Comme souvent ces derniers temps en Belgique, les Blauw en Zwart ont décidé d'innover. Nos confrères de "l'Echo" annoncent dans leur édition de ce jeudi que les Brugeois préparent leur entrée en Bourse et leur introduction sur Euronext Bruxelles. Elle devrait intervenir avant l'été prochain.

Le champion de Belgique va donc ouvrir son capital qui était réparti actuellement à 85% entre les mains de Bart Verhaeghe (le président), de Vincent Mannaert (le CEO) et de Jan Boone (l'administrateur). Certains entrepreneurs locaux se partageant le reste des actions (15%).

Si c'est inédit qu'un club belge entre en Bourse, ce n'est pas une première dans le football. A l'étranger, de nombreux matricules ont tenté l'aventure boursière avec très peu de réussites pour beaucoup d'échecs.

Collecter des fonds pour un nouveau stade comme intérêt

Quel intérêt pour une formation de se diriger vers les marchés financiers ? L'objectif est de collecter via ce mécanisme des fonds pour un nouveau projet. A l'image de l'Olympique Lyonnais qui avait effectué son entrée en Bourse en 2007 dans le but de financer une partie de son nouveau stade, le club de la Venise du Nord espère récolter des moyens financiers pour sa nouvelle arène de 40.000 personnes prévue sur le site Olympia pour un coût estimé à 100 millions d'euros.

On ne sait pas encore si le matricule 3 mettra en vente des actions existantes ou créera de nouvelles actions. A titre d'exemple, les Lyonnais avaient placé 28% de leur capital en Bourse il y a quatorze ans.

Dans le passé, est-ce que l'entrée en Bourse des clubs de football a été une réussite ? Pas vraiment.

Historiquement, une quarantaine de clubs ont tenté leur chance et se sont introduits en Bourse dans les années 1990 lors d'une période propice à l'investissement mais la majorité d'entre eux se sont retirés depuis. Seul Manchester United était parvenu à dégager des bénéfices et avait pu verser des dividendes à leurs actionnaires au début des années 2000.

Les investisseurs ne sont pas rassurés par l'aléa des actifs immatériels

Très vite, le cours de l'action se divise. L'action de la Lazio de Rome avait été introduite à 18 euros en 1998. Elle est à 1,13 euros actuellement. Celle de l'Olympique Lyonnais a également dégringolé rapidement. Introduite à 24 euros, l'action des Rhodaniens se trouve à 2,16 euros quatorze ans après. Le constat est pratiquement le même pour Manchester United, la Juventus Turin, l'AS Roma, Galatasaray ou le Borussia Dortmund. 

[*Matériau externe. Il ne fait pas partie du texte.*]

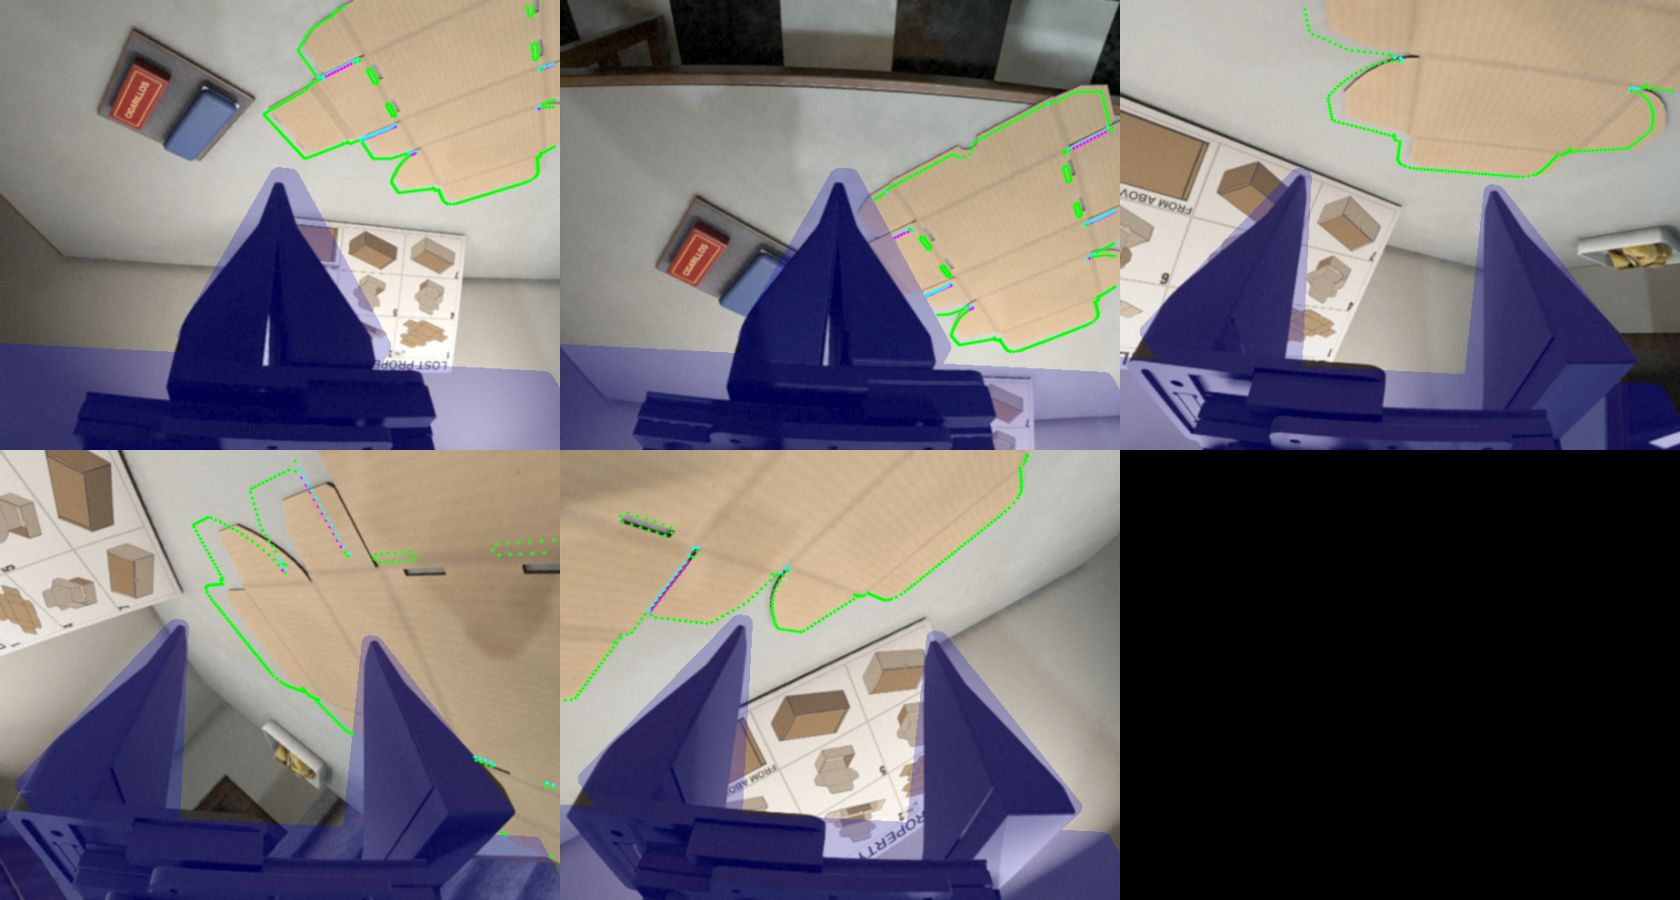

Qu'est ce qui peut expliquer que la Bourse et le football sont incompatibles ? Contrairement aux entreprises d'autres secteurs, la valeur d'un club repose sur des actifs immatériels comme les contrats et la valeur des footballeurs qui composent leur effectif. Des cotes qui peuvent être perturbées par des aléas comme une grave blessure ce qui n'a pas le don de rassurer les investisseurs.

En se lançant dans l'aventure boursière, le Club Bruges démontre qu'en Belgique, il est encore en avance sur son temps sans être sûr que cette fois-ci, cette innovation soit un succès.